Подобные разговоры мало-помалу сблизили нас, и я добилась того, чтобы он говорил со мною без снисхождения, как с самим собой.
– Не думайте, что я льщу вам, хваля ваш образ мыслей и действий, – говорил мне дядя. – Я уважаю человека, который отчетливо знает, чего хочет, неутомимо совершенствуется, понимает, какие средства потребны для достижения его цели, умеет овладеть и воспользоваться ими; велика или мала его цель, заслуживает ли похвалы или хулы – это для меня вопрос второстепенный. Верьте мне, моя милая, львиная доля всех бед и того, что в мире именуют злом, происходит от беспечности человека, которому недосуг по-настоящему осознать свои цели и, даже осознав их, всерьез взяться за их осуществление. Так люди, коим известно, что можно и должно построить башню, расходуют на фундамент не больше камня и труда, чем потребно для шалаша. Вот у вас, мой друг, высшей потребностью было прийти в согласие со своими нравственными запросами, но если бы вы, не дерзнув пойти на столь большие жертвы, удовлетворились бы семейным кругом в угоду жениху, а может быть, и супругу, вам при вечном разладе с самой собой не знавать бы отрадной минуты.
– Вы произнесли слово «жертва», – подхватила я, – а мне не раз приходило на ум, что ради высшей цели, все равно что ради божества, мы приносим самую ничтожную жертву, хотя и любезную нашему сердцу, как охотно и радостно привели бы на заклание любимую овечку ради здоровья обожаемого отца.
– Что бы ни повелевало нам – разум или чувство – предпочесть одно другому, сделать выбор между тем или другим, – заявил он, – на мой взгляд, решимость и последовательность – достойнейшие качества человека. Нельзя одновременно иметь товар и деньги, и худо тому, кто льстится на товар, а деньги отдать жалеет; и одинаково худо тому, кто раскаивается в затрате, получив в руки товар. Но я и не думаю порицать людей за это, виноваты, в сущности, не они, а то сложное положение, в котором они находятся, не умея найти из него выход. Так, например, вы, как правило, встретите меньше плохих хозяев в деревне, чем в городе, и в мелких городах меньше, чем в крупных. Почему? Человек рожден с ограниченным кругозором; ему видны простые, близкие, определенные цели, он привыкает пользоваться теми средствами, что у него под руками; но, попав в менее ограниченные пределы, он перестает понимать, чего хочет, что от него требуется, и тут уж не имеет значения, теряется ли он от обилия новых предметов, или голова идет у него кругом от их великолепия и достоинства. Горе ему, если он вздумает домогаться того, с чем не может быть связан регулярной и самостоятельной деятельностью.

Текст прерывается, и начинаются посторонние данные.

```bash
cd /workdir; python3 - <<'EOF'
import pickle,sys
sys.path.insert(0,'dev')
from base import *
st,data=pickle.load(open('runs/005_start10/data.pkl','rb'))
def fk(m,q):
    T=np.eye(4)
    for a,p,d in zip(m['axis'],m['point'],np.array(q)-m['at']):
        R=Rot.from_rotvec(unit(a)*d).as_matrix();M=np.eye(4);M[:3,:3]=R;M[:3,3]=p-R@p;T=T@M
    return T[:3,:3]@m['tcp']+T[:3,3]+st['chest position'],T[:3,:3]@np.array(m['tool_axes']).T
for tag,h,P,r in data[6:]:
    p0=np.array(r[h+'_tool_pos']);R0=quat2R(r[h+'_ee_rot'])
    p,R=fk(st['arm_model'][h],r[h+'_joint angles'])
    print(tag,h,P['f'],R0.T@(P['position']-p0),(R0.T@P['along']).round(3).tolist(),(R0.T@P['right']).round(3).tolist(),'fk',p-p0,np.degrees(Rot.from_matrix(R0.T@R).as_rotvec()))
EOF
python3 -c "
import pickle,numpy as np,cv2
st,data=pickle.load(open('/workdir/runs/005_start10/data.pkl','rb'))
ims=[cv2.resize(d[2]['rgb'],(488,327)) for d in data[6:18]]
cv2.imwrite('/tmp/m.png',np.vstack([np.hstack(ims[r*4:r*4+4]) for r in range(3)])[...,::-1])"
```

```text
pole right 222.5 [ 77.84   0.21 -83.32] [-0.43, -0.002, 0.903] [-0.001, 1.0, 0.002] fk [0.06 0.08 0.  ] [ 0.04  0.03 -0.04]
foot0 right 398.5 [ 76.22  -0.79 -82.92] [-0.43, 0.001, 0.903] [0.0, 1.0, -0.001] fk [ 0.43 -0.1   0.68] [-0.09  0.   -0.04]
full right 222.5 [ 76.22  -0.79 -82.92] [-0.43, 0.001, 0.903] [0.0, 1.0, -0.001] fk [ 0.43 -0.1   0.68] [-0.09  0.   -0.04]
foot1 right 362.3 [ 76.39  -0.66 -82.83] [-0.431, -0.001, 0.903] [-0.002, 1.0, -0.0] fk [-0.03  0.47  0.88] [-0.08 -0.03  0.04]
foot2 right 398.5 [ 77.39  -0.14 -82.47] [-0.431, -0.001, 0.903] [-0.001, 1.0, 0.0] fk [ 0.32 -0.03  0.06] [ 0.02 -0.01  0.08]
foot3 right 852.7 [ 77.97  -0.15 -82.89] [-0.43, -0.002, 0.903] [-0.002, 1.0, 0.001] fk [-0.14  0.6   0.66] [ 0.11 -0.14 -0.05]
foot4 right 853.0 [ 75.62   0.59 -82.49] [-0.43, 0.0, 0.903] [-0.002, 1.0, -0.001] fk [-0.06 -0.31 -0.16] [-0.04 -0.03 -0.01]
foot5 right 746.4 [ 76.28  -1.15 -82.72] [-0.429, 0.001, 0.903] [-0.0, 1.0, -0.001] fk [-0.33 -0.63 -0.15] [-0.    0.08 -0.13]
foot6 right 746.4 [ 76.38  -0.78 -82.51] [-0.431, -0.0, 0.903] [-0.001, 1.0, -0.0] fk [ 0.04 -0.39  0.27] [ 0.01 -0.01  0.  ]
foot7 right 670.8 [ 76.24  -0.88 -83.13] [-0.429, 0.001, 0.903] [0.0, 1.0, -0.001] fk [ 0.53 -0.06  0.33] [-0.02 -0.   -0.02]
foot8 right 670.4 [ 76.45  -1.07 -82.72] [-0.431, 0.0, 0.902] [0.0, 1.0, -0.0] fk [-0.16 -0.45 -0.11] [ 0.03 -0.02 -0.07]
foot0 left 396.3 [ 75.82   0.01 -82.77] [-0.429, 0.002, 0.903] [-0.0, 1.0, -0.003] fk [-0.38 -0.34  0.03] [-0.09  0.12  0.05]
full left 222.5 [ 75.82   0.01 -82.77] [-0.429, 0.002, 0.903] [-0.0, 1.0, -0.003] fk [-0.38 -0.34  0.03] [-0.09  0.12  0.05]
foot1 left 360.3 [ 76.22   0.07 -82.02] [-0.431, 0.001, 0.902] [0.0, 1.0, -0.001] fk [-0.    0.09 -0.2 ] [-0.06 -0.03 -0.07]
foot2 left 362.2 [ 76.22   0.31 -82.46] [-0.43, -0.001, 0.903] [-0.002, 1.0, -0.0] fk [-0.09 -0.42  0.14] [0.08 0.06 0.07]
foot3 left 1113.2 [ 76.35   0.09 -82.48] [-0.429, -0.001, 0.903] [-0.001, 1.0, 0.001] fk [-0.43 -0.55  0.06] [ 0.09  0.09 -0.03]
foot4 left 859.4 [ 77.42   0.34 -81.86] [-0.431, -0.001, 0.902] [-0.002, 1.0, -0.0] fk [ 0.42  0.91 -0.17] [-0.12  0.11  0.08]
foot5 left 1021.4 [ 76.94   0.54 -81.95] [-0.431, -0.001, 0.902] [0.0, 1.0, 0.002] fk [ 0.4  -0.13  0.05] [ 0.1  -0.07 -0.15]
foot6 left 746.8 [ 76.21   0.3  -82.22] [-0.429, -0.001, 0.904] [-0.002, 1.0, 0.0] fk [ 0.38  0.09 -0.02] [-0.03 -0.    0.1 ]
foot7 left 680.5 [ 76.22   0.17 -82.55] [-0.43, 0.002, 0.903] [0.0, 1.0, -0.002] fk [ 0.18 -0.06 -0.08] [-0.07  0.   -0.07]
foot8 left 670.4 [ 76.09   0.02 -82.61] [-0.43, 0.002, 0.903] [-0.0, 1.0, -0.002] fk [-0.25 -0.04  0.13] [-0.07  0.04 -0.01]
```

– Поистине, без должной серьезности ничего в мире не достигнешь, – продолжал он, – а у тех, кого мы именуем образованными людьми, немного видишь серьезности; я сказал бы, что к работе, к делам, к искусству и даже к развлечениям они подходят с опаской, словно обороняясь; люди живут, как прочитывают пачку газет, – лишь бы отделаться, и мне при этом приходит на память тот молодой англичанин в Риме, который вечером похвалялся перед собеседниками, что за нынешний день сбыл с плеч шесть церквей и две галереи. Люди хотят узнать и увидеть очень многое, но именно то, что их совсем не касается, а того не разумеют, что, глотая воздух, голода не утолишь. Знакомясь с человеком, я первым делом спрашиваю, чем он занимается и как, в каком порядке. А выслушав ответ, я на всю жизнь определяю свое отношение к нему.